Dr. Pierre Kory on health: what the evidence says · JRE #1671
SUBJECT: HEALTH
Not a true/false call. Every claim is logged with its sources; read the exhibits below.
WHO does not recommend in the hospitalized patient. In the US, every single hospitalized patient gets remdesivir.
What the evidence says 01 / RECORD
In November 2020, a WHO guideline panel issued a conditional recommendation against using remdesivir in hospitalized COVID-19 patients regardless of severity, based on pooled data from four randomized trials (about 7,300 patients) showing no clear effect on mortality, need for mechanical ventilation, or time to clinical improvement; that part of Kory's claim was accurate as of this June 2021 episode, when the WHO guidance against remdesivir was still in effect (WHO later revised its position in April 2022, moving to a conditional recommendation in favor of remdesivir for severe COVID-19).
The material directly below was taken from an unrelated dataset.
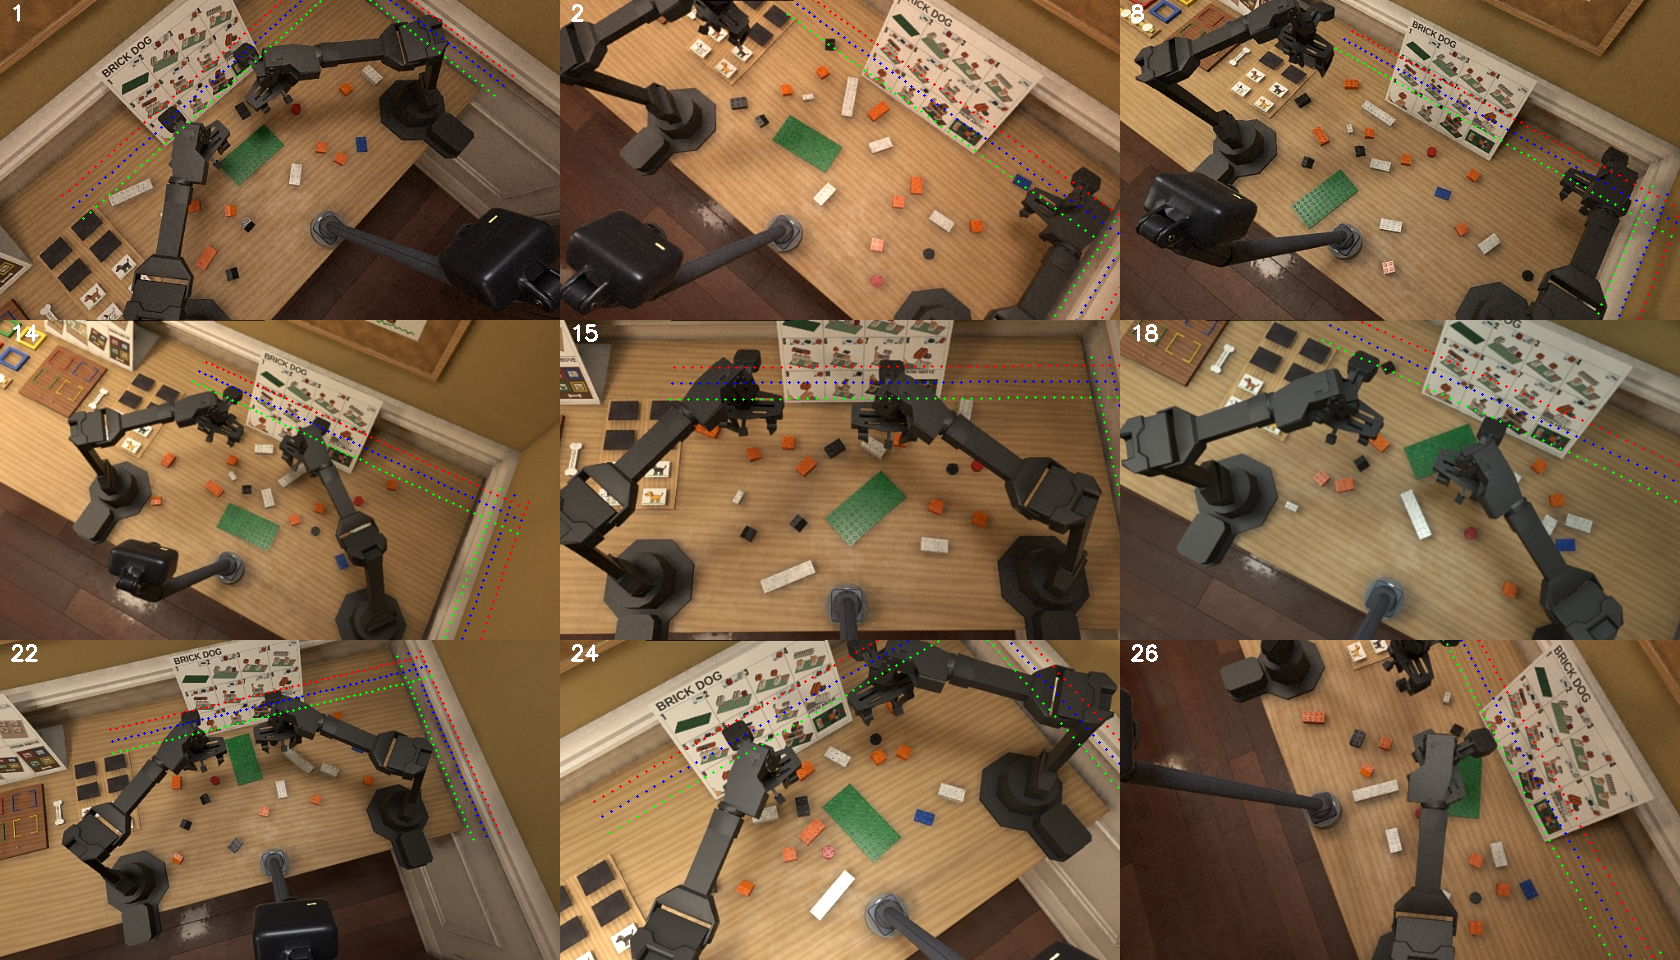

In the US, remdesivir received FDA approval and was incorporated into NIH and IDSA treatment guidelines as a treatment option for hospitalized patients and became a common therapy, but utilization data from large retrospective cohorts show initiation rates around 50-55% of hospitalized COVID-19 patients in 2021-2024, with usage varying by disease severity, hospital, and time period (reaching up to roughly 79% among ventilated patients at the 2020 peak). This falls well short of "every single" hospitalized patient receiving the drug, so the claim of universal administration is an overstatement, even though remdesivir did become a widely used standard-of-care therapy in US hospitals.